MANILA // The head of a powerful Philippine clan pleaded not guilty yesterday to murdering 57 enemies and journalists.
In his first court appearance on charges of masterminding the country's worst political massacre, the 70-year-old Andal Ampatuan Snr faced more than two dozen relatives of the victims in the heavily guarded courtroom.
He nodded when asked if he understood the charges read out to him, as the judge, Jocelyn Reyes, ordered the trial to proceed after denying Mr Ampatuan's last-minute appeal to delay proceedings.
"Not guilty", Mr Ampatuan muttered to jeers from emotional family members of the victims who had packed the small room.
The Muslim clan patriarch, his son and namesake Andal Ampatuan Jnr and four relatives are among more than 80 people arrested and charged with murder over the November 2009 massacre of 57 people, 32 of whom were journalists.
After the trial got under way, police announced that two more suspects, an ex-policeman and an armed Ampatuan follower, had been arrested in the southern province of Maguindanao, where the killings took place.
More than a hundred other suspects, including Ampatuan relatives and members of a government-armed militia that worked under the family's direct command, remain at large.
The court has yet to read the charges against 21 of those in custody, and legal experts had earlier warned that the trial would stretch for years in the notoriously slow Philippine justice system.
The victims and some of their vehicles were found buried in mass graves in a deserted farm on a hillock, near an excavator, which bore the Ampatuan patriarch's name.
A witness earlier said that the Ampatuans had planned the killings six days beforehand, with the patriarch telling the group to make sure the murders were carried out carefully. The Ampatuans, who had ruled Maguindanao for a decade, are alleged to have ordered the murders to stop a rival from challenging Mr Ampatuan Jnr for the post of Maguindanao governor in last year's elections.
On Wednesday, relatives of the victims crowded into the courthouse, built in a suburban Manila jail compound specifically for the trial,- and cried and shouted as Mr Ampatuan Snr was ushered into the courtroom in handcuffs.
Juliet Evardo, 50, mother of one of the murdered journalists, cried during a break in the hearing as she recounted how she felt when she saw Mr Ampatuan Snr.
"How can he plead not guilty when the backhoe [excavator] bore his name?" Ms Evardo said.
Ms Evardo's 24-year-old son, Julito, was a television editor who defied her appeals not to join supporters and relatives of a rival candidate on their ill-fated convoy to submit candidacy papers to the local election watchdog.
Esmael Mangudadatu, the rival Maguindanao politician who was elected governor after the massacre, expressed satisfaction that his wife, sister and other relatives, who were among the victims, would finally get justice.
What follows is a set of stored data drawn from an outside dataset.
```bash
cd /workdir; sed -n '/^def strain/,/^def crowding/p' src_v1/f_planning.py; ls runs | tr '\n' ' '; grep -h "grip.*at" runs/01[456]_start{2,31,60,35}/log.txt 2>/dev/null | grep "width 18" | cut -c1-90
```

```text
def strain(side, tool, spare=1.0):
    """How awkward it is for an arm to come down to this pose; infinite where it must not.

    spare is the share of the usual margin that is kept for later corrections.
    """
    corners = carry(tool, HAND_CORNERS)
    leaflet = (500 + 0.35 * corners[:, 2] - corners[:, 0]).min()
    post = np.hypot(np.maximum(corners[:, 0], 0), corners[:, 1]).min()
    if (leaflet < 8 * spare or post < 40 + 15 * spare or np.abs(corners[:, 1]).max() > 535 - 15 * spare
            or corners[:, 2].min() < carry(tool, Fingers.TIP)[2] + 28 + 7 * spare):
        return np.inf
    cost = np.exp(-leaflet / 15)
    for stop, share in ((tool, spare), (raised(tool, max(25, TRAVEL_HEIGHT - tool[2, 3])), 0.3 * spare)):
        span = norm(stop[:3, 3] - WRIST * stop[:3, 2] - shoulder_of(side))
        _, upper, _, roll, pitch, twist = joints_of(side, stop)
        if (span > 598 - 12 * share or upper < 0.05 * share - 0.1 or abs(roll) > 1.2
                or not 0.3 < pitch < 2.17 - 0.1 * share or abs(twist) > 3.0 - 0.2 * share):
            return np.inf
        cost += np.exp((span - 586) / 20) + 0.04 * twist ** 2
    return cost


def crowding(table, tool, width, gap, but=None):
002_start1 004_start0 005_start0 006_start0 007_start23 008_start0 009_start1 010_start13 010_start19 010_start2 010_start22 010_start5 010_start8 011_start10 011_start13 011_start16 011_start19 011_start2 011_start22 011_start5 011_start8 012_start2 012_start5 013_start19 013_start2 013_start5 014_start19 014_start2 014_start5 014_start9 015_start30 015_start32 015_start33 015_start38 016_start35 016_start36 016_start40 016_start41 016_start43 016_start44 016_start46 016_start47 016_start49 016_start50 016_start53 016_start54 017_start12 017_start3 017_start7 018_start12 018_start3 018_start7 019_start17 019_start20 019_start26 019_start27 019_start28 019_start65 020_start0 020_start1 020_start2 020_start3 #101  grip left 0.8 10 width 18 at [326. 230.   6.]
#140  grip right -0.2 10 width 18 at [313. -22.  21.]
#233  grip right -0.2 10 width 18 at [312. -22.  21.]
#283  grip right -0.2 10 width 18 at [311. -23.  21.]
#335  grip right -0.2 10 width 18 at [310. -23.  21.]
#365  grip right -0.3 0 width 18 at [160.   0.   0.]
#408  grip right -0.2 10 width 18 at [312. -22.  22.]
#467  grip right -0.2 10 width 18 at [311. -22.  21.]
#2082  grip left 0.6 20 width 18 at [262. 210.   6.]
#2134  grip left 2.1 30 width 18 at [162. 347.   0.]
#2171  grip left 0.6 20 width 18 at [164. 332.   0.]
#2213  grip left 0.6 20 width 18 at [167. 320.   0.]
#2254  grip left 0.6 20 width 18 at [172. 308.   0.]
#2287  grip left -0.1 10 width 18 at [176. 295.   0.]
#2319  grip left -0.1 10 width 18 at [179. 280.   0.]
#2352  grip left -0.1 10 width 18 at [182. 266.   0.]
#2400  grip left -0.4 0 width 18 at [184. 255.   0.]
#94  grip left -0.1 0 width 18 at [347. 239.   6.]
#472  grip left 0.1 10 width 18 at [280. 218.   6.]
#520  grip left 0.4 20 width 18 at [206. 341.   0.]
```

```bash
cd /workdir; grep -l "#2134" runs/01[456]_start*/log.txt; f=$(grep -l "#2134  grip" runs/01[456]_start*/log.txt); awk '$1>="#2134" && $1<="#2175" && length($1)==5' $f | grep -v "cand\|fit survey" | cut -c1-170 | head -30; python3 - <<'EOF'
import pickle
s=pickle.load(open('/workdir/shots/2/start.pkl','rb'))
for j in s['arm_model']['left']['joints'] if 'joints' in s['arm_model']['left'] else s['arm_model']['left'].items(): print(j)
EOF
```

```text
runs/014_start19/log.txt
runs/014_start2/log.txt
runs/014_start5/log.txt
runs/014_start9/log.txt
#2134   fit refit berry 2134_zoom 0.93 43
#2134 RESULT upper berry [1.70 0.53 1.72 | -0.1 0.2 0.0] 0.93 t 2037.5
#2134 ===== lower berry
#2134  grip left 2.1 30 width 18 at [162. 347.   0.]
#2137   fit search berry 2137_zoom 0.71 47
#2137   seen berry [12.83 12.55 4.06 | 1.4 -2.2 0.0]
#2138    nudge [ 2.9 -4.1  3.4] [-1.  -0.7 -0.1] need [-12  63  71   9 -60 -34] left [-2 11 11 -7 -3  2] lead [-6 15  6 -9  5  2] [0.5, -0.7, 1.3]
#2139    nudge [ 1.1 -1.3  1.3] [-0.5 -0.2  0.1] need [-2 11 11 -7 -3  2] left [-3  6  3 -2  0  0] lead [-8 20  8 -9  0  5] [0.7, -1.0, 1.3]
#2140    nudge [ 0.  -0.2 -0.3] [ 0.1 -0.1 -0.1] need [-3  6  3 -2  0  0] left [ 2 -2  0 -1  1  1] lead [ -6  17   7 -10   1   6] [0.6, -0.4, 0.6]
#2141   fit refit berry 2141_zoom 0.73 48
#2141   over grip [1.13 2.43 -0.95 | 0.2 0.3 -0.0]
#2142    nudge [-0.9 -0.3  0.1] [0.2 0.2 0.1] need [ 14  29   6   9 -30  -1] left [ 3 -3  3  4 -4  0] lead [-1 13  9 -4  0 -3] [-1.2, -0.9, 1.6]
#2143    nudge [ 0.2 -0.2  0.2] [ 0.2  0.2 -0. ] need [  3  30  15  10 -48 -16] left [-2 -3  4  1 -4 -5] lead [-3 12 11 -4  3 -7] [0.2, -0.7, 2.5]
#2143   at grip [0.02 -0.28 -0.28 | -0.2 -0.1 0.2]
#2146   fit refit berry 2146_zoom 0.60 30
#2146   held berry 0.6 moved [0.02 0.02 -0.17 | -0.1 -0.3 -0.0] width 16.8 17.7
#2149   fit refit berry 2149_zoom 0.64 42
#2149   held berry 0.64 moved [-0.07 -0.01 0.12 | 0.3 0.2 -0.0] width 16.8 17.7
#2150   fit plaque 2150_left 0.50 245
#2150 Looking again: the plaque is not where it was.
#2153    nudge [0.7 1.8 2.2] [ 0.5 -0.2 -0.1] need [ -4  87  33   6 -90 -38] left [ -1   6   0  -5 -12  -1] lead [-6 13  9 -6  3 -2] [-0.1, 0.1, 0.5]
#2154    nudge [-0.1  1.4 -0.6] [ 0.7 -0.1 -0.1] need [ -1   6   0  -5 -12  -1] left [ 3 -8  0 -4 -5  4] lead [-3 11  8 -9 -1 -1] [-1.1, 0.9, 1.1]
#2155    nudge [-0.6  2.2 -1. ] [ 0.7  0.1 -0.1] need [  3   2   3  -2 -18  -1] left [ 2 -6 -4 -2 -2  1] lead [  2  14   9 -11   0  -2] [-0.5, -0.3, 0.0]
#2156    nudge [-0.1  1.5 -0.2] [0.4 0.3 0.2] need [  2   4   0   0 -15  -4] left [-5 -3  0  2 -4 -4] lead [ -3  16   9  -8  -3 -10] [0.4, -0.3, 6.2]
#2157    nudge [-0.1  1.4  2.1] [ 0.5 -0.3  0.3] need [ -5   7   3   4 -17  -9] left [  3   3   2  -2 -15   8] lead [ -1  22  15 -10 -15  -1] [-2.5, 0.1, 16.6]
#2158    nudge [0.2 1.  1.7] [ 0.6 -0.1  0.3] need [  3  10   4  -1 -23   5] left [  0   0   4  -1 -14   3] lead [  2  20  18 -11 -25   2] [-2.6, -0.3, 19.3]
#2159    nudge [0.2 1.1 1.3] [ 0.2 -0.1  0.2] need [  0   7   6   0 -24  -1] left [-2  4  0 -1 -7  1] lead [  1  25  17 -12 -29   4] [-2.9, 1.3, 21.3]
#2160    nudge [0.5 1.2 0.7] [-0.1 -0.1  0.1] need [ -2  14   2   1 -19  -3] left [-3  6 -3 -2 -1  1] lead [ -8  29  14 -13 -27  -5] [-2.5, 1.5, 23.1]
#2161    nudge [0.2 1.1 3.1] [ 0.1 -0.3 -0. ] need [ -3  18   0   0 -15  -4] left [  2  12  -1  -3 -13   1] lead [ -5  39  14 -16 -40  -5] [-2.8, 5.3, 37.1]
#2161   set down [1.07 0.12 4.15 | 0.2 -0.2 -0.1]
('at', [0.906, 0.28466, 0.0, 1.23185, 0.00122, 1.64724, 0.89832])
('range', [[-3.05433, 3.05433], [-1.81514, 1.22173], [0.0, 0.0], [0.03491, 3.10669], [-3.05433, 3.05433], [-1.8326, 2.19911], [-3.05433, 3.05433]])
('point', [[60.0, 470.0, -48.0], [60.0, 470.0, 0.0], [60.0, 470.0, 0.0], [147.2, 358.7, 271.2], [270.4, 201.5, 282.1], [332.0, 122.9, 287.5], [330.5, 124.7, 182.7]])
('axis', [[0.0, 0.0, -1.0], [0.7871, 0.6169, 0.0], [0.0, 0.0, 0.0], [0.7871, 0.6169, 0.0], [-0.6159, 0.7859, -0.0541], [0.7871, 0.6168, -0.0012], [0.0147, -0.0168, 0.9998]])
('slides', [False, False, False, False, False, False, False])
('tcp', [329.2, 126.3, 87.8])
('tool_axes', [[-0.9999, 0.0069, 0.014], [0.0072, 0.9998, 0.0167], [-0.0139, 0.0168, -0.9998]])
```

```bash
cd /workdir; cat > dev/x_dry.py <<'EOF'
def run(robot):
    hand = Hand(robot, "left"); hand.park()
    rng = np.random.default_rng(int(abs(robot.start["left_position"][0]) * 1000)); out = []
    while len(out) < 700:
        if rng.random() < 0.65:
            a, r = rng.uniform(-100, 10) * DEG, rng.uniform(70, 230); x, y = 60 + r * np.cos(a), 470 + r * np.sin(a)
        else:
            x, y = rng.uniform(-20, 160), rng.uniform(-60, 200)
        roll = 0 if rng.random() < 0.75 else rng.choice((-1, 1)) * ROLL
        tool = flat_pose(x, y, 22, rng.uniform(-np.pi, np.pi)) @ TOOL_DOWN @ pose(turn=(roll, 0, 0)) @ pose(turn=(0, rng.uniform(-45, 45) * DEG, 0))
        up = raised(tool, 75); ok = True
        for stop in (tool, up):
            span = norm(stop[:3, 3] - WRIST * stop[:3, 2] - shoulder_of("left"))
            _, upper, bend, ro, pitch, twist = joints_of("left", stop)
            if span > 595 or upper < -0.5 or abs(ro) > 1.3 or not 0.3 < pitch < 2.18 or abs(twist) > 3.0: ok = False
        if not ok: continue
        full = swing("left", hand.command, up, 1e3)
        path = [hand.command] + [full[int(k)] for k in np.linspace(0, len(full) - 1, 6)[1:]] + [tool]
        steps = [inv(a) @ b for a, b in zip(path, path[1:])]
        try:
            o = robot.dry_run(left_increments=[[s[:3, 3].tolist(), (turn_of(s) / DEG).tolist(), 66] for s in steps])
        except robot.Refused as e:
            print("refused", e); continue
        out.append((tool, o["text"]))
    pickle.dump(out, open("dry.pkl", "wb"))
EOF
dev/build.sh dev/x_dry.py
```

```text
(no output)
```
The Ampatuans had ruled Maguindanao under the patronage of former president Gloria Arroyo, who rights monitors said had allowed the clan to keep a large private army as a proxy force against Muslim rebels.
Mr Mangudadatu, meanwhile, said members of the Ampatuan private army were among the suspects still at large. They were continuing to harass witnesses, he said, including one man who was shot and a woman they allegedly raped.
Mr Mangudadatu said these witnesses "are now out of danger and will continue to testify" and added that "this illustrates the lingering power of the clan".